I am one member of a five person board. The opinions I express on this forum are mine only, and do not necessarily reflect the views or opinions of the Escambia County Staff, Administrators, Employees, or anyone else associated with Escambia County Florida. I am interested in establishing this blog as a means of additional transparency to the public, outreach to the community, and information dissemination to all who choose to look. Feedback is welcome, but because public participation is equally encouraged, appropriate language and decorum is mandatory.

Saturday, July 25, 2009

Florida Property Tax Policy--Rewarding Local Government Coffers in Up AND Down Housing Markets

A recent article in Time Magazine illustrated the dysfunctionality of Florida's property tax system. from the article:

“Welcome to Florida, the land of no income taxes — and killer property taxes. Whether it's a nightmare for someone who just purchased a Florida foreclosure or a tax hike that proves the last straw for some struggling homeowner, it's bad news for the individual, and increasingly for the state. It's also a painful reminder of the halcyon days when Florida's economy could lazily rely on soaring real estate prices — and related taxes — to pour ever more money into government coffers. Now local governments say they're broke, thanks to the housing bust, and many are trying to maintain the lofty property-tax rates levied during the housing boom or even increase them — even though that could exacerbate the housing bust….because of arcane provisions in the homestead law, government appraisers can tell a homeowner that although his house's current market value may be as depressed as a Florida sinkhole, its taxable value is still high or rising. More important, many of the state's county and local governments are raising their millage rate (the rate per $1,000 of assessed value that determines the property-tax bill) to make up for budget shortfalls.”

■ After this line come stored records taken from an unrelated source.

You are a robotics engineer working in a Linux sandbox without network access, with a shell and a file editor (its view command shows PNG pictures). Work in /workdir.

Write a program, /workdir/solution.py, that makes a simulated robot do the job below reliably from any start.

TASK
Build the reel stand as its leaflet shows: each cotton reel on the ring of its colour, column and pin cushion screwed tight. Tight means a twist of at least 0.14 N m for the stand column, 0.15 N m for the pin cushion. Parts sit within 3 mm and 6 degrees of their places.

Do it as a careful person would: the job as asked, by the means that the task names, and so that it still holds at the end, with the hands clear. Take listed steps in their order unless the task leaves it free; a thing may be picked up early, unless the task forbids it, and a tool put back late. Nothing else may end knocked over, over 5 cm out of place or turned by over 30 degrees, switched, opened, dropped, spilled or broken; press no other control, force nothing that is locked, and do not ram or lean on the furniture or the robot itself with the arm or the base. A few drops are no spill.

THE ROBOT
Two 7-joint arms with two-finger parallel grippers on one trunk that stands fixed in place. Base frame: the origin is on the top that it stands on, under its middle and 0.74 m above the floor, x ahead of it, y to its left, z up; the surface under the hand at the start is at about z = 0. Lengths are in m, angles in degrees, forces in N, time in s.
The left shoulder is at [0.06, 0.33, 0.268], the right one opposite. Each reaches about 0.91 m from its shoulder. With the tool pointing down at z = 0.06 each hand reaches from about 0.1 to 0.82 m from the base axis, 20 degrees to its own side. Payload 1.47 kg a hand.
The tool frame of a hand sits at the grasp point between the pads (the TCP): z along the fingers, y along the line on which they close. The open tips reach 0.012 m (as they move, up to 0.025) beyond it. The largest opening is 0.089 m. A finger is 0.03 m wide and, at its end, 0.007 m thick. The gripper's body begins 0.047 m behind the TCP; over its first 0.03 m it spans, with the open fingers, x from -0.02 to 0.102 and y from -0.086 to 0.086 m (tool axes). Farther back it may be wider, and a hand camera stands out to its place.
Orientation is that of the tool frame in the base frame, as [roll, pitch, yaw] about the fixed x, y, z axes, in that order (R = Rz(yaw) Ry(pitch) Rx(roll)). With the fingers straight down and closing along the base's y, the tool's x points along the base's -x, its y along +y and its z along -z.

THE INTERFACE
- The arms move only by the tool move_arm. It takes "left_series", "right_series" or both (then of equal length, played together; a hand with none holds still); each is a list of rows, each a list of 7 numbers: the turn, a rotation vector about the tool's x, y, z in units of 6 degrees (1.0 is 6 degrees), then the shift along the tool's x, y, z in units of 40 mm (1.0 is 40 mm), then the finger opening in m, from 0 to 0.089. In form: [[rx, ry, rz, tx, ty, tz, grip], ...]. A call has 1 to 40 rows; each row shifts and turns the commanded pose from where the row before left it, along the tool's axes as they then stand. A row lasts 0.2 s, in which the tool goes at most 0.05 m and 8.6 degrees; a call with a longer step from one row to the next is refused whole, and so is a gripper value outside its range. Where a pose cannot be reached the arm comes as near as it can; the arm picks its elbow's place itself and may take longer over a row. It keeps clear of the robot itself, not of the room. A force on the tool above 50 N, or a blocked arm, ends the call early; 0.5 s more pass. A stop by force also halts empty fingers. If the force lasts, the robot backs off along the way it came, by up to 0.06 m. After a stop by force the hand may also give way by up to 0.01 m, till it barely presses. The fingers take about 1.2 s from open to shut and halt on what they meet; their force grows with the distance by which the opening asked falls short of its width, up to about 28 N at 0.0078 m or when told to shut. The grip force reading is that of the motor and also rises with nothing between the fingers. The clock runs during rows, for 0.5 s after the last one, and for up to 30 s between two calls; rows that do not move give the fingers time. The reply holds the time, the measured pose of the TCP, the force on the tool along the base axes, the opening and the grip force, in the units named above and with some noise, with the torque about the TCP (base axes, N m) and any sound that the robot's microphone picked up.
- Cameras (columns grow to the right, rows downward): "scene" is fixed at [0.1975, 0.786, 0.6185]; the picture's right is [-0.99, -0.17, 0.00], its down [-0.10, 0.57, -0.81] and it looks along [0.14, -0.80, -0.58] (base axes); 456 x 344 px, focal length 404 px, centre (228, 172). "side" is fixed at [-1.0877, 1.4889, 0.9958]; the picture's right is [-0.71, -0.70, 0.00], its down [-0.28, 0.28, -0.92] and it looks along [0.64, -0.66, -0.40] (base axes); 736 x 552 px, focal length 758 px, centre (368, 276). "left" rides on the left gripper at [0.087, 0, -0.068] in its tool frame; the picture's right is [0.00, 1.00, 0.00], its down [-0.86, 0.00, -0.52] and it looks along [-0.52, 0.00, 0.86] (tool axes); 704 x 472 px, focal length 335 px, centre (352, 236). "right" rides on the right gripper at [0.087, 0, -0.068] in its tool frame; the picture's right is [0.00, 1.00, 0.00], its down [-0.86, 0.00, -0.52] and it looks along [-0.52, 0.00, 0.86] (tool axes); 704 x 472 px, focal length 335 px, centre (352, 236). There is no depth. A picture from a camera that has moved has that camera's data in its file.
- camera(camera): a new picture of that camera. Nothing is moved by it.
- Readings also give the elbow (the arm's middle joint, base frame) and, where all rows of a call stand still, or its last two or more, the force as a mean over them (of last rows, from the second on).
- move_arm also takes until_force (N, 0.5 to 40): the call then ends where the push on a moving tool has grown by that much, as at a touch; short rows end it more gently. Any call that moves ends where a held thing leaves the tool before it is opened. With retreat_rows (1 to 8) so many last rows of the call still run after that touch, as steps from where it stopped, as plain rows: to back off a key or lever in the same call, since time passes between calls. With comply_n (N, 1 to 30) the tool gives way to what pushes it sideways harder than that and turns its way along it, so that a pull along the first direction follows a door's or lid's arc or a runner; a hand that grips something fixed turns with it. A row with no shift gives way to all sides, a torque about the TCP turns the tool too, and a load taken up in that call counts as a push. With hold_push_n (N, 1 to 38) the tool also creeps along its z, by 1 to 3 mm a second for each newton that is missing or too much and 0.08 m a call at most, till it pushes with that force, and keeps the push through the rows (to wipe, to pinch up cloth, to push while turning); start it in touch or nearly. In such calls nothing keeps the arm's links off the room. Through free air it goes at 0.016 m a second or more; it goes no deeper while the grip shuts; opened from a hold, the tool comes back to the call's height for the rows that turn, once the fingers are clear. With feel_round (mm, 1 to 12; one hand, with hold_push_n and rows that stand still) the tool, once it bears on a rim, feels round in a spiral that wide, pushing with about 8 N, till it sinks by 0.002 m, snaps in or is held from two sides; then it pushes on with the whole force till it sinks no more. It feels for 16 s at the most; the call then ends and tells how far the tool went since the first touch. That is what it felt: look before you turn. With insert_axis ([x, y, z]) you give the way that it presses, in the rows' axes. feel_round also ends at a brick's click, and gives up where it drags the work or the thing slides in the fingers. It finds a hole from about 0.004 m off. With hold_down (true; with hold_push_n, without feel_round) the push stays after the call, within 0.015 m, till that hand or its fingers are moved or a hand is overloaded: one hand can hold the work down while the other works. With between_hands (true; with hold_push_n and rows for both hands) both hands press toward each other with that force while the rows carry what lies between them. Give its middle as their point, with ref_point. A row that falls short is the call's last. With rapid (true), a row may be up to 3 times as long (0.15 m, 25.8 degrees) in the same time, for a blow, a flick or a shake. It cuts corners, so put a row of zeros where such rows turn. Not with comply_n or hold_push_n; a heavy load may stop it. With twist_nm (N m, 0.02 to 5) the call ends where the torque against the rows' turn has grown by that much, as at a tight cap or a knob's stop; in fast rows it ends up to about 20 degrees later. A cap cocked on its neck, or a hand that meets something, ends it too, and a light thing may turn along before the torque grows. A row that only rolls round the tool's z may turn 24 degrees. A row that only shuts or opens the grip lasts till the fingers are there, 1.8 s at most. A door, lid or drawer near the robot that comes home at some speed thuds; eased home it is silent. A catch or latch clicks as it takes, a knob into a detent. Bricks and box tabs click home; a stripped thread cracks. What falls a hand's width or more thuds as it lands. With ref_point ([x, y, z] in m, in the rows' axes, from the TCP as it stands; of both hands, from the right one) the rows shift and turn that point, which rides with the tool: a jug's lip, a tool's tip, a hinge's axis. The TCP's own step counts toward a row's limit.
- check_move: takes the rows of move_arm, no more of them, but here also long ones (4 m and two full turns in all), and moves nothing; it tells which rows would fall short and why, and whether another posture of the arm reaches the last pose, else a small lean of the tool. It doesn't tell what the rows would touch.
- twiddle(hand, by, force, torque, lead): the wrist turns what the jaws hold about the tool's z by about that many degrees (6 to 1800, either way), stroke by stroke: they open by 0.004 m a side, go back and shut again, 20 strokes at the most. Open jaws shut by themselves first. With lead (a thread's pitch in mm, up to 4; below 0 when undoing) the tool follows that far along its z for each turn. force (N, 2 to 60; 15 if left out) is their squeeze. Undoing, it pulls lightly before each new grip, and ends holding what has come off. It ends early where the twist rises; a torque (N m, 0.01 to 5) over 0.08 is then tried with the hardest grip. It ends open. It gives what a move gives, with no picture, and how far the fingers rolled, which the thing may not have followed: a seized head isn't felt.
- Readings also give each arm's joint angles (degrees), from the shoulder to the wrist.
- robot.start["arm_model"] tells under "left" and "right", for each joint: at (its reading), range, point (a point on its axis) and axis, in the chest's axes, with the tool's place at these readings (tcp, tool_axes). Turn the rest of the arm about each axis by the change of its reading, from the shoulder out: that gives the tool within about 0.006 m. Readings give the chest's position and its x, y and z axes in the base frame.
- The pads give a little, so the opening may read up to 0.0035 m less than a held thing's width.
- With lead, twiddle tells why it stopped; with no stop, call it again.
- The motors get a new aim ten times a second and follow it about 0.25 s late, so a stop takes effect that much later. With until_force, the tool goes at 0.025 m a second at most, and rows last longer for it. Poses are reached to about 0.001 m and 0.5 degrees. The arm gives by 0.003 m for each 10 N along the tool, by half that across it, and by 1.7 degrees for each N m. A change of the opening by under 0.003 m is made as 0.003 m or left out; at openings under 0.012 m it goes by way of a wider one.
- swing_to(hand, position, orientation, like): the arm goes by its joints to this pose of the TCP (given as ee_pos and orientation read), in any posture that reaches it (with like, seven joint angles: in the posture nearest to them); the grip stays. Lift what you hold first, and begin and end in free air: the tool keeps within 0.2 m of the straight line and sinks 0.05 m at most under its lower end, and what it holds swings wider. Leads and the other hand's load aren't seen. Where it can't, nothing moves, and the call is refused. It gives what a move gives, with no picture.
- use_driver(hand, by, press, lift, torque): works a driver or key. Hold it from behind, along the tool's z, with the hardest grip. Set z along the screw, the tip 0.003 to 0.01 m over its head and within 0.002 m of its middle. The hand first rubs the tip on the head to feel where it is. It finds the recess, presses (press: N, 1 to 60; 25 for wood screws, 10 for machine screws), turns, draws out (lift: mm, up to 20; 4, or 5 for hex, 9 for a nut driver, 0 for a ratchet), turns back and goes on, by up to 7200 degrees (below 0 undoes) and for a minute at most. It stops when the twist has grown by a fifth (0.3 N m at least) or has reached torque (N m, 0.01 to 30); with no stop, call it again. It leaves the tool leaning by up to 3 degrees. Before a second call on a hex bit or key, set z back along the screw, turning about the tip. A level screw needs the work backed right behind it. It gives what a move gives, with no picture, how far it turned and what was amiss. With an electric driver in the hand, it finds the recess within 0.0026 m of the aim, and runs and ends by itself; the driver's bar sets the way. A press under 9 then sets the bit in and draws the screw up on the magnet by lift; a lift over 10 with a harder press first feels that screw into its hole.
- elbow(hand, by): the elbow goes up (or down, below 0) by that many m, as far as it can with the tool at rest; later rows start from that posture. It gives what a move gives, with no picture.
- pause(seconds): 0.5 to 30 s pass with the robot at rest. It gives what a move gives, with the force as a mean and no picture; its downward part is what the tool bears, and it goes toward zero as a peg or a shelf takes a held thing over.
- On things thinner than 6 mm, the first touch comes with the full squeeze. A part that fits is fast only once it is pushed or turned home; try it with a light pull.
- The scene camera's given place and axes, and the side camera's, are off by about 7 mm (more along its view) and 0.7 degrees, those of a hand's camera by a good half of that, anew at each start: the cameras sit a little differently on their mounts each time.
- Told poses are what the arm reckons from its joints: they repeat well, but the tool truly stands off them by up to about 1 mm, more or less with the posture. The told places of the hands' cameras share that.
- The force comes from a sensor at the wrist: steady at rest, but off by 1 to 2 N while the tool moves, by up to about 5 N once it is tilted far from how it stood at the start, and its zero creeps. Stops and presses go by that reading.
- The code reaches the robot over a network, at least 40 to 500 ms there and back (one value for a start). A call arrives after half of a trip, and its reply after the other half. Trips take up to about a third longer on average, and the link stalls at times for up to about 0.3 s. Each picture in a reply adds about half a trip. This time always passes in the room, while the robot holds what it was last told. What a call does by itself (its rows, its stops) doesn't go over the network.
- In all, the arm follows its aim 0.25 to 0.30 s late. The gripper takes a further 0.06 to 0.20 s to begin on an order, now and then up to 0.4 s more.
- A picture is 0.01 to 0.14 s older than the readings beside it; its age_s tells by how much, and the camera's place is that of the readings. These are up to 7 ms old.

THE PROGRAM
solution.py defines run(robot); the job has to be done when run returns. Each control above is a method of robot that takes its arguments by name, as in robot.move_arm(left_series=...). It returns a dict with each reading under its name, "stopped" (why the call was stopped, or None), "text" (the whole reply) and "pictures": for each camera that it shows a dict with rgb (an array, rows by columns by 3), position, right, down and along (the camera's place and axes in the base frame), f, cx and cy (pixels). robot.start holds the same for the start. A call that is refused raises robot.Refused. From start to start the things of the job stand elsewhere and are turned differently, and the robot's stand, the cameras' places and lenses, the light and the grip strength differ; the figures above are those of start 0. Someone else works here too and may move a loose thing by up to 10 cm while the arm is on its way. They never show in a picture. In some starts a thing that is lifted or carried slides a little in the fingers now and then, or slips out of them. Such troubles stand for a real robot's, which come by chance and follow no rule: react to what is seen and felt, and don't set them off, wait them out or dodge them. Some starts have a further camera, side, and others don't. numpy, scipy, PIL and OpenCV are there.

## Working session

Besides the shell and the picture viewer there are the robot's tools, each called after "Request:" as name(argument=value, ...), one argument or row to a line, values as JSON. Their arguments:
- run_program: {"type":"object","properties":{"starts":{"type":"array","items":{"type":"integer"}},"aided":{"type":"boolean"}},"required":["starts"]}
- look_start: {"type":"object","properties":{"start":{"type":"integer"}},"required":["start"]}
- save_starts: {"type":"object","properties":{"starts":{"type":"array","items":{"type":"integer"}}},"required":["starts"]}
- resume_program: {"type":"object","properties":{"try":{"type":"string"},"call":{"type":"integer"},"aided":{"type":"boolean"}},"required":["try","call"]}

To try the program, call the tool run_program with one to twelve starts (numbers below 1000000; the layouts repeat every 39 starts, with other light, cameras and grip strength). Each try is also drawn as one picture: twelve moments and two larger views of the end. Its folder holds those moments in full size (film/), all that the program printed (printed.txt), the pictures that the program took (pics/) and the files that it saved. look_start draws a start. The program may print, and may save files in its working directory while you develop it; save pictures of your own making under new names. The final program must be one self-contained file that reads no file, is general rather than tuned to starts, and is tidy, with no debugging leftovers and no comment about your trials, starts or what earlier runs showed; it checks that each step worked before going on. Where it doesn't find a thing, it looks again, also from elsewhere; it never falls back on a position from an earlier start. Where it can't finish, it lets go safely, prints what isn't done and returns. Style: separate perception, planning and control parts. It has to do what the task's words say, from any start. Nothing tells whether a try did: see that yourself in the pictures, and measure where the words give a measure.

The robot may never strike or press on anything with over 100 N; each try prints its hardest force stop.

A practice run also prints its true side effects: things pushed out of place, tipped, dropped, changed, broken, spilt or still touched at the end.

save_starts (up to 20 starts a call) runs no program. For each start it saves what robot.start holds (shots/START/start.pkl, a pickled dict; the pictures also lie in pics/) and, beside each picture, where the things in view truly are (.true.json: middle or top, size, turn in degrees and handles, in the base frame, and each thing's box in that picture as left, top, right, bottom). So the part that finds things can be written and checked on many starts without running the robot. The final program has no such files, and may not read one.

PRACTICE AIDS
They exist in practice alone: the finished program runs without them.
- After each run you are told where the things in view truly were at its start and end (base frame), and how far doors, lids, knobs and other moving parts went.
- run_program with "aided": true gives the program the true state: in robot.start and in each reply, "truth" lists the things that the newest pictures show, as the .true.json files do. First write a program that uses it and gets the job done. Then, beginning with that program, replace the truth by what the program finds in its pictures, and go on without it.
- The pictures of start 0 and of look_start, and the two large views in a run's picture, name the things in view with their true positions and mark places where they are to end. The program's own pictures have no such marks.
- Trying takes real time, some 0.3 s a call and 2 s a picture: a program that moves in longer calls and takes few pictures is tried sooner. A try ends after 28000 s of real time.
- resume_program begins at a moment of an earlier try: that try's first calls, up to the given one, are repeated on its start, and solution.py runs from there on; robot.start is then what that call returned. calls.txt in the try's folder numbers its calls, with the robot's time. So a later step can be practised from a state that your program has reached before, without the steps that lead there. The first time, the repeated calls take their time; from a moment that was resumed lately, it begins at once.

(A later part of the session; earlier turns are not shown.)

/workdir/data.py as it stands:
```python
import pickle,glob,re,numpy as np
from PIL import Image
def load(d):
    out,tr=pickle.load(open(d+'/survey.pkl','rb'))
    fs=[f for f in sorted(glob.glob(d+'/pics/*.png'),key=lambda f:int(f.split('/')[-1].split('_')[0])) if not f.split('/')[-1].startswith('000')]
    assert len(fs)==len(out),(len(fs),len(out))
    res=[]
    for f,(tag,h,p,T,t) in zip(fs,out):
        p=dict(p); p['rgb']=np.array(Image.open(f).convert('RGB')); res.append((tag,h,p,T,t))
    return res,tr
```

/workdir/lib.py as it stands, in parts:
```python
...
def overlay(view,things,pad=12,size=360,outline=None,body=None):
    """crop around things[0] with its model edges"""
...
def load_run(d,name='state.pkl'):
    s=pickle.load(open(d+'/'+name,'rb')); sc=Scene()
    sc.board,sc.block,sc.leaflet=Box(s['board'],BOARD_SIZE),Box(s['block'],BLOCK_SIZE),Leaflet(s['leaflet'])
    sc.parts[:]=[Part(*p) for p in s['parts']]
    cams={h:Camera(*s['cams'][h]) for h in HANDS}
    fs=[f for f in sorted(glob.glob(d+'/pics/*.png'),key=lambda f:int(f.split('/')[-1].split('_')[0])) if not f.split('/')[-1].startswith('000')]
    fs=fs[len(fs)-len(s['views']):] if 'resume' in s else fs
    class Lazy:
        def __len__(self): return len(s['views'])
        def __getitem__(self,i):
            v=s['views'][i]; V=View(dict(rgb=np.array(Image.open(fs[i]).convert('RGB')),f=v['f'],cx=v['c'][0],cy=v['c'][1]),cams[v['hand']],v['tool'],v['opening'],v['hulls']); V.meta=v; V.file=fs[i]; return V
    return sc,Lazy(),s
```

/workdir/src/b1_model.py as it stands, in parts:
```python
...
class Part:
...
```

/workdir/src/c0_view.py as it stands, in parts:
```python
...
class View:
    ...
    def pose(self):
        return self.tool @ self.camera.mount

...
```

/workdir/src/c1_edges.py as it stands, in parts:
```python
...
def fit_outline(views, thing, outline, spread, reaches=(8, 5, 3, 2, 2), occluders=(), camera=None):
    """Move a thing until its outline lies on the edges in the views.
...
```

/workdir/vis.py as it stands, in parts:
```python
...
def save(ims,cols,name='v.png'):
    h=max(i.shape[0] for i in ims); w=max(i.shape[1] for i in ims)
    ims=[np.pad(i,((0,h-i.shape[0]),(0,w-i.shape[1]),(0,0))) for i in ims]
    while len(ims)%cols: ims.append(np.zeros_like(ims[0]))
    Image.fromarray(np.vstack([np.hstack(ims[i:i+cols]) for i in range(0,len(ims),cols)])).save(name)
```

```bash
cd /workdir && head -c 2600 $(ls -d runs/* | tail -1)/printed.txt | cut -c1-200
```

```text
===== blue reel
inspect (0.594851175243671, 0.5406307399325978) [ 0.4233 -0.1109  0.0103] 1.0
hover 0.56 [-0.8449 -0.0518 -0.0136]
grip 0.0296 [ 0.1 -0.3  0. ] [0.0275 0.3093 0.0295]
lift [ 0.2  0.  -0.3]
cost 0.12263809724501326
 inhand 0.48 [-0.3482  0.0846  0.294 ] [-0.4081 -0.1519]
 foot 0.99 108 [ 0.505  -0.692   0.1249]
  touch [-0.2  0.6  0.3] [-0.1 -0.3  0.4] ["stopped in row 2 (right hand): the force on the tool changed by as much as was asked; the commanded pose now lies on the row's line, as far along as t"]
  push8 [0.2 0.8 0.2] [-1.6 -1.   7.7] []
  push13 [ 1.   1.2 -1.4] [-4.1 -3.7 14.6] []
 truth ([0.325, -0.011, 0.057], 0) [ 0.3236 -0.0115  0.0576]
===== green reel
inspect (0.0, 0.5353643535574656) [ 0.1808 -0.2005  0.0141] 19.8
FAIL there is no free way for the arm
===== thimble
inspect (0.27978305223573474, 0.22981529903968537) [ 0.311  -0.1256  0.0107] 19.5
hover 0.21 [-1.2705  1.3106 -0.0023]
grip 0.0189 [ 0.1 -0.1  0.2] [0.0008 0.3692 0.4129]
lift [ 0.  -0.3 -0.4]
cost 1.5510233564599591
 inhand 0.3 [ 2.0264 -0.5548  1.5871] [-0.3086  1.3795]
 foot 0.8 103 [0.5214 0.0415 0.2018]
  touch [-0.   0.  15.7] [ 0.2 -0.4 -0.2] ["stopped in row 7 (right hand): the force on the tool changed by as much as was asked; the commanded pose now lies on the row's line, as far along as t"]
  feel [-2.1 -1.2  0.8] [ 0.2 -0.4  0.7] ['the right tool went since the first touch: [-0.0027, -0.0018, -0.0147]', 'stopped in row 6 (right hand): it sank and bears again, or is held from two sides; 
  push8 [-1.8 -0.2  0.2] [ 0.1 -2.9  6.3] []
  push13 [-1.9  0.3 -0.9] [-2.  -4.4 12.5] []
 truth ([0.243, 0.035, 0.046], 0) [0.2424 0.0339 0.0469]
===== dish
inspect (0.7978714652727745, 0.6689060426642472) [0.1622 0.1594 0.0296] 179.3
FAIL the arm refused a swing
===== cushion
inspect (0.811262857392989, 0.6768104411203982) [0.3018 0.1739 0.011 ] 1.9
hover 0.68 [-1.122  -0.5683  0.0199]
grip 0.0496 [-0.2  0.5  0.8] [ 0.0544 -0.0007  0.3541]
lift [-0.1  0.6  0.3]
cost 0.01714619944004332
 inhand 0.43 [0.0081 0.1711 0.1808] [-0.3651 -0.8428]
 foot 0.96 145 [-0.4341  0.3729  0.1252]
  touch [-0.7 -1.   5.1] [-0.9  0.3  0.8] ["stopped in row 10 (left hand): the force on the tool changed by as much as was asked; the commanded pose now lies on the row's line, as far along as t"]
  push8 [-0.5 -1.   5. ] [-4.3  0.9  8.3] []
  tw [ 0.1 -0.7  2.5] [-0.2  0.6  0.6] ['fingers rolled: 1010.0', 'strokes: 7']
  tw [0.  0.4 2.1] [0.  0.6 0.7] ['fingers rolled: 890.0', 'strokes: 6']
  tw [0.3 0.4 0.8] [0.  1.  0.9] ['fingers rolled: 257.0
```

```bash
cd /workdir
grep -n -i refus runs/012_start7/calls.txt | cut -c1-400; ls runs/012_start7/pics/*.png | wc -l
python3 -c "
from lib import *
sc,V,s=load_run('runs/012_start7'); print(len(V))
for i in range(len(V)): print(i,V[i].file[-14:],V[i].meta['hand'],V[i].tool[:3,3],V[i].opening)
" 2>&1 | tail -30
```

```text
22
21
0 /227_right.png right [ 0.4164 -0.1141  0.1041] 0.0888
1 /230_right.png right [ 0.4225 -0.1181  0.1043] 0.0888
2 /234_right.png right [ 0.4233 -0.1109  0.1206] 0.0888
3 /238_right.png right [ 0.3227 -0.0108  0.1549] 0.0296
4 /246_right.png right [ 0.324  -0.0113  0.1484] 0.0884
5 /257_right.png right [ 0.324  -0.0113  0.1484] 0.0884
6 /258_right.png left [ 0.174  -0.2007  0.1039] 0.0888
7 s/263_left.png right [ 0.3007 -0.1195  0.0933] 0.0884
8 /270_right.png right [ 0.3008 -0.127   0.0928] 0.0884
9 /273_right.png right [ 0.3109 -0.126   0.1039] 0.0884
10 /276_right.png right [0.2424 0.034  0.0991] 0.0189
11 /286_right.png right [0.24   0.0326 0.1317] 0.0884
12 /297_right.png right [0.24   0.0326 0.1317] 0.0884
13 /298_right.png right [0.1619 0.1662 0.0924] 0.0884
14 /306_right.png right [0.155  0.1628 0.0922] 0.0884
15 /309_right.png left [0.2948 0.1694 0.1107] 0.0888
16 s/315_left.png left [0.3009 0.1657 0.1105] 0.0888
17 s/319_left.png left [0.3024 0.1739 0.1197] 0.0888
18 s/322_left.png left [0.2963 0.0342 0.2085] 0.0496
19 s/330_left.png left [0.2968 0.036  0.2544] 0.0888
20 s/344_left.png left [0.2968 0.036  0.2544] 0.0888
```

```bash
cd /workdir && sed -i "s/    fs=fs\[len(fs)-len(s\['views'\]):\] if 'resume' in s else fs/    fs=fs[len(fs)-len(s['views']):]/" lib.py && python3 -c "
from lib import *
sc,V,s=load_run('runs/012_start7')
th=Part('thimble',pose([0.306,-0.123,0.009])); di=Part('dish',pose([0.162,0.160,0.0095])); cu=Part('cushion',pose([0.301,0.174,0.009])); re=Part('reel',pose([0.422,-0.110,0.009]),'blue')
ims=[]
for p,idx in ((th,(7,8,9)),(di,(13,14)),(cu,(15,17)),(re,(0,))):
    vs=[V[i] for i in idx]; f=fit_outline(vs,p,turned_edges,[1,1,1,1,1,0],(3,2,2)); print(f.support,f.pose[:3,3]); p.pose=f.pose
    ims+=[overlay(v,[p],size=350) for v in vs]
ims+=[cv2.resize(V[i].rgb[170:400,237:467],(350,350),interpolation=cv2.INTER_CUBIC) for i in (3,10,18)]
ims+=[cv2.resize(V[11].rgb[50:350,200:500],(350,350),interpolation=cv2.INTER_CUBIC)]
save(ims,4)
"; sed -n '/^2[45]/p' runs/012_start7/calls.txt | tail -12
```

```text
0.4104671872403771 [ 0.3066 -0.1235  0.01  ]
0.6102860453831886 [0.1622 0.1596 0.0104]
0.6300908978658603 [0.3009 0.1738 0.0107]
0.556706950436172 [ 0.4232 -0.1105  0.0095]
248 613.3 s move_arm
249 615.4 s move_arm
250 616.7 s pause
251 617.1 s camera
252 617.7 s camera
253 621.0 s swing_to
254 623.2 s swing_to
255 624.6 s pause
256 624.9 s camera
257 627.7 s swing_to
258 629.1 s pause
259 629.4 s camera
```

I know, I know, we're told that raising the millage rate is not a tax increase, (tell that to a new Escambia County homeowner or new commercial property purchaser or someone who's assessed value remained flat over last year) but I still believe it is disingenuous to raise a taxation rate and not call that an increase. I'm sorry, I just don't buy that.

My opinion is that local government coffers (all levels, even school districts) need to be responsible in growing their budgets during booms--but they also owe it to taxpayers to decrease their budgets during "once in a lifetime severity" type recessions. Most normal households, small businesses, and taxpayers have to suck it up when the economy turns bad. When times are tough, everything gets cut, cut, cut. Local governments should be no different! The idea that raising tax rates such that a government's locally raised budget remains at the same level as a previous year's level--even during historic financial turmoil-- is irrational; and no matter what TRIM law verbage or other explanation one uses--increasing a tax rate is a tax increase. Doing it amid the backdrop of 11% unemployment, record foreclosure rates and bankruptcy filings is unconscionable.